Earlier this year, Sierra Club’s Fossil-free Finance campaign revealed that BlackRock, Vanguard, JP Morgan Asset Management, State Street Global Advisors and Invesco collectively held US$741 billion in shares and bonds across fossil fuel companies.
Last year, a report from Reclaim Finance showed that 229 of the world’s largest fossil fuel developers received investment from 161 (29%) members of the Glasgow Financial Alliance for Net Zero (GFANZ). As of September 2022, 58 of the largest members of the Net Zero Asset Managers initiative (NZAM) held over US$840 billion in stocks and bonds in 201 major fossil fuel developers.
Carbon Tracker In addition, Carbon Tracker recently highlighted ties between NZAM members and laggard oil and gas majors. According to the think tank, 25 members – alongside 65 other asset managers – collectively invested US$417 billion into 15 of the world’s largest oil and gas companies in 2023.
But fossil fuel financing isn’t only restricted to institutional investors. In 2022, banks provided an estimated US$673 billion of that funding. Unsurprisingly, the largest financial flows came from North America-based entities, with JP Morgan Chase, Bank of America, Citi and Wells Fargo having collectively contributed 28% of that amount.

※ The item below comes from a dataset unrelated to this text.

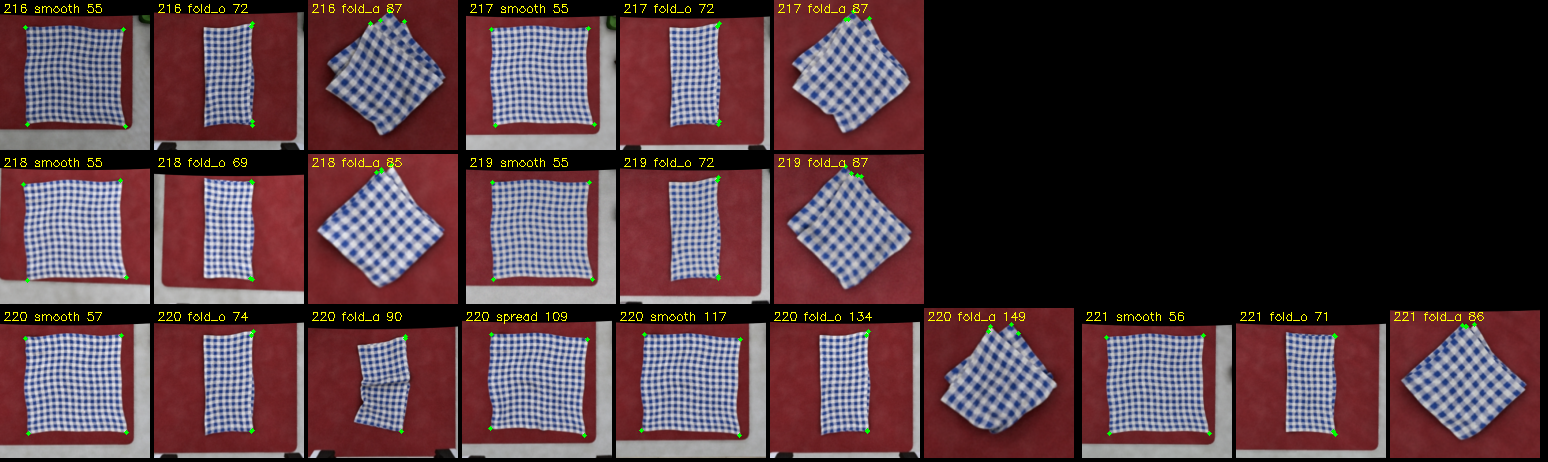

“2024 needs to become the turning point: the year where central banks and regulators finally act on Article 2.1(c) of the Paris Agreement and take measures to ensure that financial flows are in line with it, instead of pitted against it,” said Ganswindt. “Institutional investors need to start shifting their trillions to supercharge the energy transition – not fossil fuel expansion.”